Observation data (J2000 epoch)
- Constellation: Indus
- Right ascension: 22^{h} 05^{m} 54.8^{s}
- Declination: −50° 07′ 10″
- Redshift: 0.009750 ± 0.000063
- Heliocentric radial velocity: 2,923 ± 19 km/s
- Distance: 146 ± 48 Mly (45 ± 15 Mpc)
- Apparent magnitude (V): 11.4

Characteristics
- Type: E:
- Apparent size (V): 2.5′ × 1.8′

Other designations
- ESO 237- G 036, AM 2202-502, PGC 68020

= NGC 7196 =

Galaxy in the constellation Indus

NGC 7196 is an elliptical galaxy registered in the New General Catalogue. It is located in the direction of the Indus constellation, at a distance of circa 150 million light years. It was discovered by the English astronomer John Herschel in 1834 using a 47.5 cm (18.7 inch) reflector.

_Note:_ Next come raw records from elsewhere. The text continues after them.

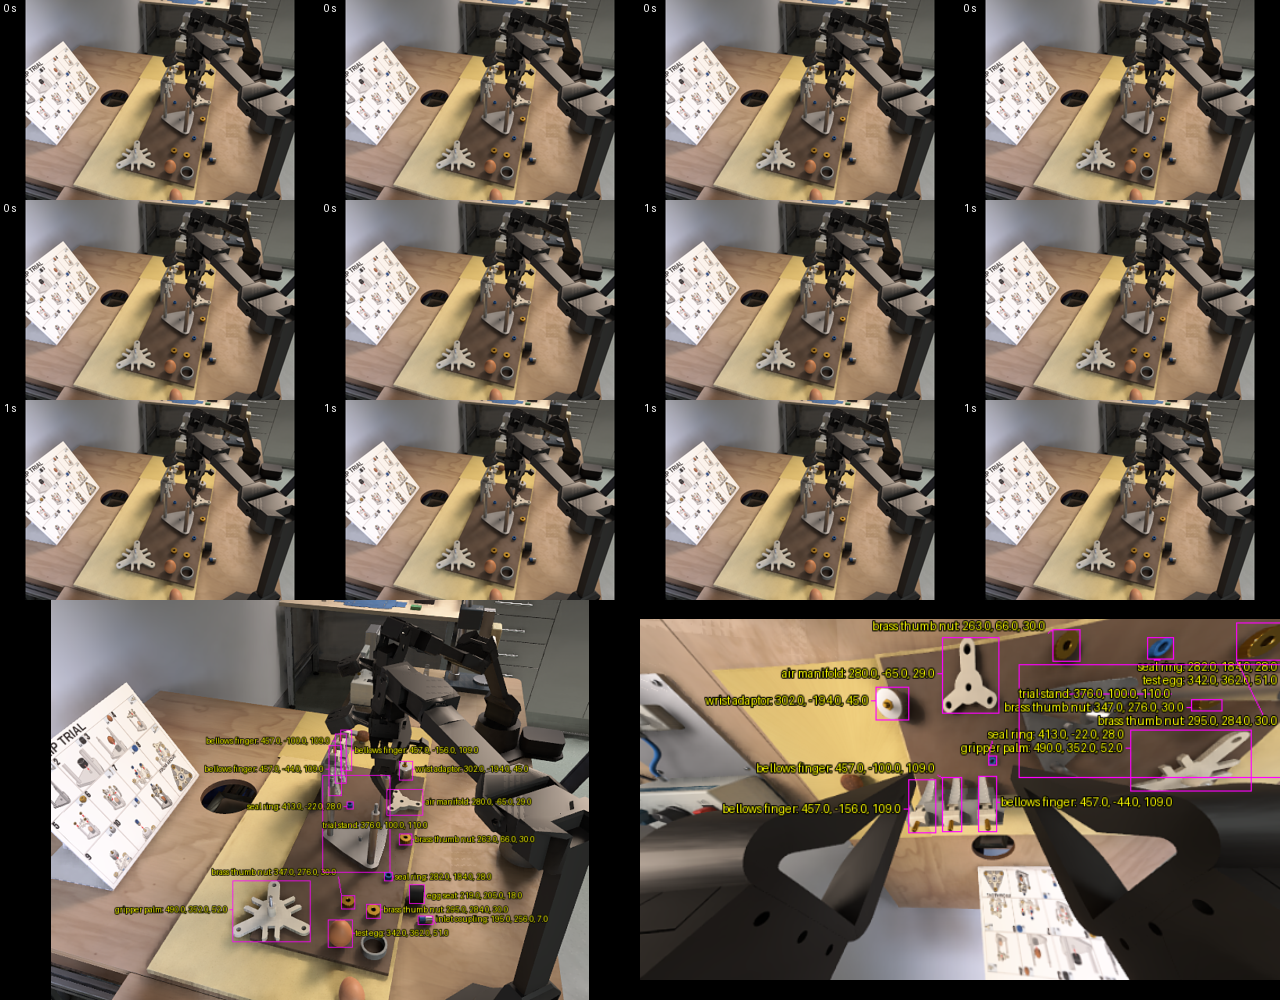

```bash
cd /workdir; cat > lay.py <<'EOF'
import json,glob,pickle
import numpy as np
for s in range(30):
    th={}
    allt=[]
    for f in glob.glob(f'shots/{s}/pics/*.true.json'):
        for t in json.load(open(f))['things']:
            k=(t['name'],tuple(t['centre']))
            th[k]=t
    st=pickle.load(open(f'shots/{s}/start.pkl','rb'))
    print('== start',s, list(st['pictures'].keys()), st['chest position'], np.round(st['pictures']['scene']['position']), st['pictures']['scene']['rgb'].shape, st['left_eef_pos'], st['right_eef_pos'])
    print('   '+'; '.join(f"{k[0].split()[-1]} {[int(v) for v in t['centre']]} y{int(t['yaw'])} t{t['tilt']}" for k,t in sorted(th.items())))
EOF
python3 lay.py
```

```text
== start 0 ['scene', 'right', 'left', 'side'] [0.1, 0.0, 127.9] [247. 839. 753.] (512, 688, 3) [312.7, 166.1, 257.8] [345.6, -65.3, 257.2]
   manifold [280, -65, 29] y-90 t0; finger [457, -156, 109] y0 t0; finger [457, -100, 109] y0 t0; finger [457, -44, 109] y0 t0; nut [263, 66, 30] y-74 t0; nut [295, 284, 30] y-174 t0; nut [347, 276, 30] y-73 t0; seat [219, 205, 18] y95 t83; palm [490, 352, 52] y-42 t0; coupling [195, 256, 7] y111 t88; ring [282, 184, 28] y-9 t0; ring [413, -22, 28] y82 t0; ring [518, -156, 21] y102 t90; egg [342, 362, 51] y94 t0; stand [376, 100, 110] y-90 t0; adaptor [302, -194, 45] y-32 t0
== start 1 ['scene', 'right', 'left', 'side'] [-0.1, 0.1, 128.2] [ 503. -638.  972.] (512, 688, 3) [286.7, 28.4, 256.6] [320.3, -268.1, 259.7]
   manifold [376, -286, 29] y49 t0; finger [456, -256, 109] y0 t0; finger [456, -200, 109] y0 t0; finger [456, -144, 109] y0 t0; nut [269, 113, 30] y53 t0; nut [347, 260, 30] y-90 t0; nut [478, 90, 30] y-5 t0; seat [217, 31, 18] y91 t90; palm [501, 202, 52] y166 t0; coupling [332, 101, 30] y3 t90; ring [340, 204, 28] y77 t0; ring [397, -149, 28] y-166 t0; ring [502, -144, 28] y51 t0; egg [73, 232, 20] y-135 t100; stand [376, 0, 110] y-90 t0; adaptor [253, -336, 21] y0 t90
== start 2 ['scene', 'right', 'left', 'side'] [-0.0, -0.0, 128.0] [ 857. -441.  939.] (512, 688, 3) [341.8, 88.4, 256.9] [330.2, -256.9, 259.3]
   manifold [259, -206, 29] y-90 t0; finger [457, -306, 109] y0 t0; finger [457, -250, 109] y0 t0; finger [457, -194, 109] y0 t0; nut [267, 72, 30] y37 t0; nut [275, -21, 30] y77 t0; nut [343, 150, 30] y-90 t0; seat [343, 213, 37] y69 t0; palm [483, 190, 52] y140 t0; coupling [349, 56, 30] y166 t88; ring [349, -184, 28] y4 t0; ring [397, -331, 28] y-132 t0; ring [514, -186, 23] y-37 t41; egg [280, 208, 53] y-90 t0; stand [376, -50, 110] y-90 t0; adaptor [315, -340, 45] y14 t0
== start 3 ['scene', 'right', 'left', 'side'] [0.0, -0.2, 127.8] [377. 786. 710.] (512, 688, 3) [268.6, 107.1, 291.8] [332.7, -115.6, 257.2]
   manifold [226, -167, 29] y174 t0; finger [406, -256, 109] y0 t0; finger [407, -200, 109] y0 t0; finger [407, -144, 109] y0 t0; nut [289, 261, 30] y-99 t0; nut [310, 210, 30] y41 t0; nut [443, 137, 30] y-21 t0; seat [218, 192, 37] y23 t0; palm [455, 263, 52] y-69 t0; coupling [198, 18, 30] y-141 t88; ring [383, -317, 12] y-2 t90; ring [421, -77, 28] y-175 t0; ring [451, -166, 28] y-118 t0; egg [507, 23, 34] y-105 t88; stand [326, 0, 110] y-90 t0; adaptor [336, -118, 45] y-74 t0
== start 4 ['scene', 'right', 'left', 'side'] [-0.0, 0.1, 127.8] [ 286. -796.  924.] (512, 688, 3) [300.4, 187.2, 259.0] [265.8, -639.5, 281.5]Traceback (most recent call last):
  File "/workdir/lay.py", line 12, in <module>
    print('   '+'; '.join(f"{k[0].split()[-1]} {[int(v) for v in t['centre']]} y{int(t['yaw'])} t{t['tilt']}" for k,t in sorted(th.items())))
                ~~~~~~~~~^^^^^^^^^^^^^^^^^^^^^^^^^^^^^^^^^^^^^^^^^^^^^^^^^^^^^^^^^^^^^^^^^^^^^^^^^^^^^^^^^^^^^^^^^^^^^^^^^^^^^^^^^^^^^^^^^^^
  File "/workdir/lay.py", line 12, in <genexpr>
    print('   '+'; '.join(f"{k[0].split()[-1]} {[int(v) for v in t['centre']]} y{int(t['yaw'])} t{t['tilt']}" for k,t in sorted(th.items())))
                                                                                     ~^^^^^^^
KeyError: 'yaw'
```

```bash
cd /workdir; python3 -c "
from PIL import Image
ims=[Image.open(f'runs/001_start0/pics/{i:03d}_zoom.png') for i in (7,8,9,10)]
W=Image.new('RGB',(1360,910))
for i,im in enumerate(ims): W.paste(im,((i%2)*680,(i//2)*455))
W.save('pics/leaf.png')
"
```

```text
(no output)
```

NGC 7196 appears slightly distorted, with asymmetric outer isophotes. Asymmetry is also observed near the centre. The inner luminosity pattern resembles that of lenticular galaxies with circumscribing dust lanes, except that the feature is extremely close to the center. A shell has been observed around the galaxy. Shells are generally considered to have formed after the accretion of a smaller galaxy by a massive one. It has weak radio wave emission.

NGC 7196 is the foremost member of a galaxy group known as the NGC 7196 group, which also includes NGC 7200 and some dwarf elliptical and irregular galaxies. In the same galaxy cloud lies NGC 7168. NGC 7196 lies in the foreground of galaxy cluster known as Abell S0989.